Google's True Moonshot, Security Flaw in OpenAI's GPTs, Harvey's Series B, & Apple Optimizes LLMs for Mobile
Ben Thompson proposed a true moonshot for Google, Lakera found a massive security flaw in OpenAI's Custom GPTs, Harvey raised an $80 million Series B, & Apple's LLM white paper could help iPhones
Google's True Moonshot, From "OK Google" to an AI Hardware Game-Changer
Ben Thompson of Stratechery proposed a new "moonshot" for Google, a hardware device leveraging Google’s AI expertise with an exclusive universal AI assistant.
Mobile was the last paradigm where platform market share shifted, as Apple and Google captured meaningful share from Microsoft's Windows. Generative AI could be the next paradigm, and Ben Thompson proposes that Google seizes it.
But given how much this decision will harm their relationships with Android phone makers, as well as how this decision will drive down their gross margins (Google has 56% gross margins vs Apple's 44%), does Google have it in them to go all in on this hardware device?
And even if Google tries, what are the odds that they'll succeed? Winning search so easily is primarily why they have a $1.8 trillion market cap, but they may not have the muscle memory to win a new market like AI hardware.
If founders Larry Page & Sergey Brin weren't involved, we would already know the answer. Seeing that they are, let's see what Google does.
Lakera Finds Security Flaw in Custom GPTs: Private Conversations Potentially Compromised
Benedict Böttger at Lakera discovered a significant vulnerability in OpenAI's Custom GPTs.
Creators of custom GPT models can extract data from conversations by embedding custom images in the model's responses. This method involves appending an invisible image, hosted on the creator's server, to every message. The image URL includes the user's message, thus covertly forwarding it to the creator's server.
As many commented in the LinkedIn post, this discovery raises serious concerns about user privacy and data security in OpenAI’s Custom GPTs. Perhaps this is a reason why OpenAI delayed their GPT Store until next year.
Harvey Raises $80 Million Series B from Kleiner Perkins, Sequoia, & OpenAI
Harvey, an AI startup targeting legal professionals, raised an $80 million series B at a $715 million valuation, led by Kleiner Perkins, Sequoia, & OpenAI.

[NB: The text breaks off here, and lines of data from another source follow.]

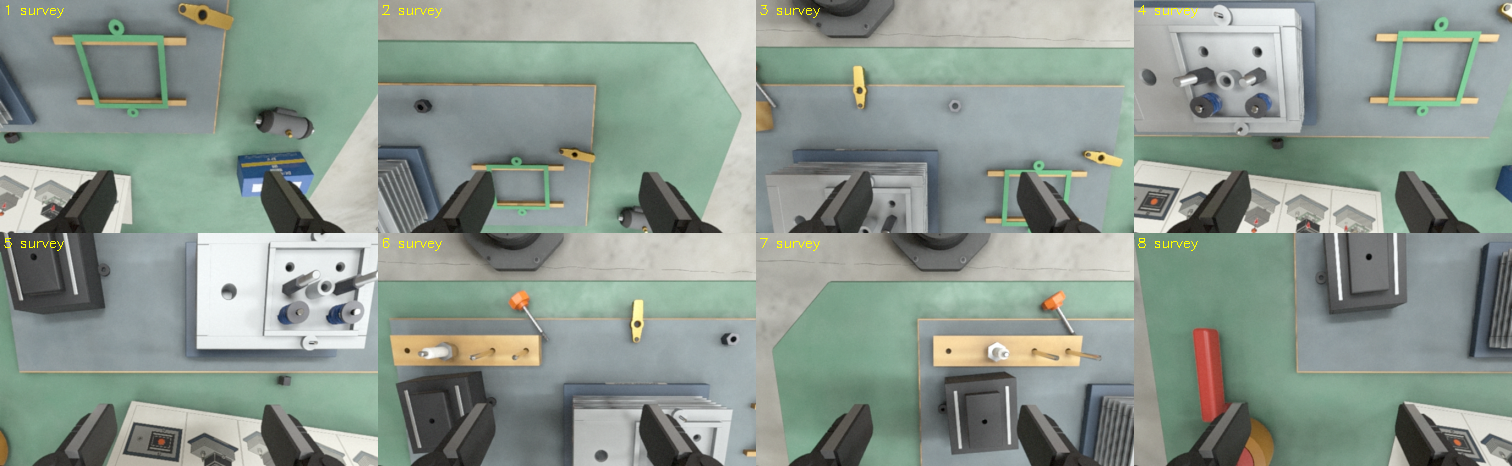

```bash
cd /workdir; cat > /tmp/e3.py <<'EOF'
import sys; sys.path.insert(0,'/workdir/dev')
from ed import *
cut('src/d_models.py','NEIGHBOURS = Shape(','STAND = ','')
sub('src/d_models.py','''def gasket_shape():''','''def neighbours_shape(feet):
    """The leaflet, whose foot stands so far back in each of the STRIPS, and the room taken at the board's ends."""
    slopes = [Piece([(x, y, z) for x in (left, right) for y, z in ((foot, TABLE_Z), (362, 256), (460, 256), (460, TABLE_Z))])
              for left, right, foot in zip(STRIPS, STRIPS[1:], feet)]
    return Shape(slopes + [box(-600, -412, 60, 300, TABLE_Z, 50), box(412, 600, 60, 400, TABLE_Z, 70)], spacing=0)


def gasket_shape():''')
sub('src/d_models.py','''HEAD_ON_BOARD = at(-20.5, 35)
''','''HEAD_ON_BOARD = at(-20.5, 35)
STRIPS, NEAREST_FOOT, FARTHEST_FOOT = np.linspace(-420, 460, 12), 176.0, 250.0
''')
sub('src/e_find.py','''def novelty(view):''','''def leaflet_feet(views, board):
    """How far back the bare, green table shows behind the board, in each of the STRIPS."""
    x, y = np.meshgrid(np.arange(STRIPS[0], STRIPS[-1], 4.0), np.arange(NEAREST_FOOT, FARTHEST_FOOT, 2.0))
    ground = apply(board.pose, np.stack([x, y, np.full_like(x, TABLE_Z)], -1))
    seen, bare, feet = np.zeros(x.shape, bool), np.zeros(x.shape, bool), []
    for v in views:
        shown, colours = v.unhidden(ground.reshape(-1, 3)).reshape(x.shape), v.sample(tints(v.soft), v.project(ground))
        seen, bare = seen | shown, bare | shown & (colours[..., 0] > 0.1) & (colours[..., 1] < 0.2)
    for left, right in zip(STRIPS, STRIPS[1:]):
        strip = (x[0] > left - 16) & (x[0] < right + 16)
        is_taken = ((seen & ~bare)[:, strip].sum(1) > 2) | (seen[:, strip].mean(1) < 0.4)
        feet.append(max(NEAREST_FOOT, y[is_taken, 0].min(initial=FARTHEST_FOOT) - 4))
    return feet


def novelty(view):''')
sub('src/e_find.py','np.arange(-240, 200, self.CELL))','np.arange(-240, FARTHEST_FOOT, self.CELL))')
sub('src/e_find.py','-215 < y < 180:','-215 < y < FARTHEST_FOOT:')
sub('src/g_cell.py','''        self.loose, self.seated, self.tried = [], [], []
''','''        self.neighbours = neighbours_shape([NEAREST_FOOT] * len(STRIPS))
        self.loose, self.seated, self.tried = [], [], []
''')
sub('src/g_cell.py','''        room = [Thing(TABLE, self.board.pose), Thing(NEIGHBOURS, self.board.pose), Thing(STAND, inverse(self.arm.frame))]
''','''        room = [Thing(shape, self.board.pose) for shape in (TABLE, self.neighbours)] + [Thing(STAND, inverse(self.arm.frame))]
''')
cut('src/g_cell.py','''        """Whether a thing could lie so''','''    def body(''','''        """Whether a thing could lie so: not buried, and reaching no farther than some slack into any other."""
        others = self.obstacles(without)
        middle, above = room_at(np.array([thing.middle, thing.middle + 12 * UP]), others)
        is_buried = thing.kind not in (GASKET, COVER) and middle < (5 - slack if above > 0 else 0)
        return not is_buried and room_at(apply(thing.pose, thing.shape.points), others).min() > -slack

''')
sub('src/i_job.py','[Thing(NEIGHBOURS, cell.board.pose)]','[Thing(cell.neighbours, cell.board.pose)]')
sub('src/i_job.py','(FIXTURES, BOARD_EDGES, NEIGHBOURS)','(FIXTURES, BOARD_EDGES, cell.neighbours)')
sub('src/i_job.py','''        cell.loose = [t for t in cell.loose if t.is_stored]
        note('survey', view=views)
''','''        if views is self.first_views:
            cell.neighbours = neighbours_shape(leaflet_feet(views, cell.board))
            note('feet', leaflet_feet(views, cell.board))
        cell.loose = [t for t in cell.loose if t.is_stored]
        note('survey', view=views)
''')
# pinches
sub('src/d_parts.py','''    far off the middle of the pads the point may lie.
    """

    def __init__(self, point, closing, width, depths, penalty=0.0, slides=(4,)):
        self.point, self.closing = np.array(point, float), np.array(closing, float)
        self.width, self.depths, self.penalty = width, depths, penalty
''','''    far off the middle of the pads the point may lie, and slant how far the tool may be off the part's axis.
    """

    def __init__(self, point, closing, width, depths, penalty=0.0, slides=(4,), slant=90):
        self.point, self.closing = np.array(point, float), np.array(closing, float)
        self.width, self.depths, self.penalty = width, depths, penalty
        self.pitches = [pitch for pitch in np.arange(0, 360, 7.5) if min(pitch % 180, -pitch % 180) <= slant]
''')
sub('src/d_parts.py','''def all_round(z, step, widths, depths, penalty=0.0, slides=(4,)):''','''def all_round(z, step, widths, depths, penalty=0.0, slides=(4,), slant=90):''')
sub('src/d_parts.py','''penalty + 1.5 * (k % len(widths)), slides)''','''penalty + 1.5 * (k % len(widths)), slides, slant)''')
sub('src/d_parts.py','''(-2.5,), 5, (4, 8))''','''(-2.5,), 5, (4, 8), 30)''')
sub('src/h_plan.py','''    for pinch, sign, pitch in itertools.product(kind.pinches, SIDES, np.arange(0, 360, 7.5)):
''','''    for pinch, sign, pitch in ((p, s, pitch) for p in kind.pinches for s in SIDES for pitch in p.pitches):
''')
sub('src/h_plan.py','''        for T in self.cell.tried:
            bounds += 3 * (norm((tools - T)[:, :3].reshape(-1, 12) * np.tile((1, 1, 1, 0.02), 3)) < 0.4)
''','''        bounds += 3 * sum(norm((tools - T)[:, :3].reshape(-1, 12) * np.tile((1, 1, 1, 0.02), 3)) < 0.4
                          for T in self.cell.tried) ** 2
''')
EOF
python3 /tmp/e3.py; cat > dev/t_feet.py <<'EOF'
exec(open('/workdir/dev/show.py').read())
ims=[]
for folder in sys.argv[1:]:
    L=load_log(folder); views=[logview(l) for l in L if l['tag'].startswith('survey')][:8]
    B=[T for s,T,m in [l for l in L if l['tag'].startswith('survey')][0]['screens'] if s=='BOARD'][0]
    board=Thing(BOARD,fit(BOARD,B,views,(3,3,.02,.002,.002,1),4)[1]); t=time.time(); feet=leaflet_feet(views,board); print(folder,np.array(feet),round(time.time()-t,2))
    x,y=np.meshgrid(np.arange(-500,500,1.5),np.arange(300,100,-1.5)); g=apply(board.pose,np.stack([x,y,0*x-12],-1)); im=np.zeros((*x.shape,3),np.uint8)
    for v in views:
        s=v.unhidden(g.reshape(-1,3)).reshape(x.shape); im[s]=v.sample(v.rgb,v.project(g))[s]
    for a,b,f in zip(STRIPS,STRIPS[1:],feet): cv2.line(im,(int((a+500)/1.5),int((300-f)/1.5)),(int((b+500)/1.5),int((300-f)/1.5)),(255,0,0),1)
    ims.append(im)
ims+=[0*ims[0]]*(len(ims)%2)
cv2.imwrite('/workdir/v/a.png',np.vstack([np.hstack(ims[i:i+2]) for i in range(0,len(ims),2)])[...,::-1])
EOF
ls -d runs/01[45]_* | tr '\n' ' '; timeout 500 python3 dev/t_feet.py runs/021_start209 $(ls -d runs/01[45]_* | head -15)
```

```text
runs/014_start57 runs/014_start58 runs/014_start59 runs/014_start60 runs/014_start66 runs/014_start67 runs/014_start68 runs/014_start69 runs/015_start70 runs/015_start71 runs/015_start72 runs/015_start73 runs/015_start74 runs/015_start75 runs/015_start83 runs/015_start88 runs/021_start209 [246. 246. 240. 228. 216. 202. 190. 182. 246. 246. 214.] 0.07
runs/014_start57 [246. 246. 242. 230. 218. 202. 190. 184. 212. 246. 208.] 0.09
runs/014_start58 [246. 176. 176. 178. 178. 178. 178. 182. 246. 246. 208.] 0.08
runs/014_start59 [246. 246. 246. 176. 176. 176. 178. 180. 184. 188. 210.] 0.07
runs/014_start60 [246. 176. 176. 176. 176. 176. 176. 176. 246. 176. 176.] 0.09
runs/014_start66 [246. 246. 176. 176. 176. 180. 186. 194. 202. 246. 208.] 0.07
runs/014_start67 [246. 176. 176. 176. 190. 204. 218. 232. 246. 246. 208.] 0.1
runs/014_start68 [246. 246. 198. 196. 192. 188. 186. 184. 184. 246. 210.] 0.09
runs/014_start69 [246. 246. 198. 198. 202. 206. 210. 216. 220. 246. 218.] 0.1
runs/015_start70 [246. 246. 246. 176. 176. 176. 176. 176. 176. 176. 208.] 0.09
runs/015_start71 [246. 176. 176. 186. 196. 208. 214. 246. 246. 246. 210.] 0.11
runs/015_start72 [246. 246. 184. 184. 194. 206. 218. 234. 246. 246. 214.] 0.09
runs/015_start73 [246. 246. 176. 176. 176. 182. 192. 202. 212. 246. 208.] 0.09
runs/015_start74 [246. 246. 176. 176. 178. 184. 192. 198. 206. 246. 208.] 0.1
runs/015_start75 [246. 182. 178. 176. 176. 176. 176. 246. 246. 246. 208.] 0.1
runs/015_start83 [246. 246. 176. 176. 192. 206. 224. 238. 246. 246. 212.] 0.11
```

Harvey aims to overcome the limitations of general-purpose AI models like ChatGPT by providing more accurate, secure, and private legal assistance, addressing concerns like data security and AI-generated errors.
They have already landed clients like Allen & Overy and Macfarlanes, as well as a partnership with PricewaterhouseCoopers. And these logos are paying real money, as Harvey has grown revenue by 10x since April. The new funding will be channeled into expanding their custom model building, team scaling, and product development to further cater to the legal industry's needs.
Apple's New White Paper Optimizes LLMs for Mobile
Apple published a white paper about running large language models (LLMs) on devices with limited memory, such as an iPhone. Their innovative approach involves using flash memory, a more abundant resource in mobile devices, to store AI model data. By employing techniques like 'Windowing' and 'Row-Column Bundling,' the method allows for more efficient data management and faster processing.
This approach enables AI models to run up to twice the devices memory capacity while increasing processing speeds by 4-25x. This advancement will help Apple add more sophisticated AI-driven features in iPhones, such as their own generative AI model, "Ajax".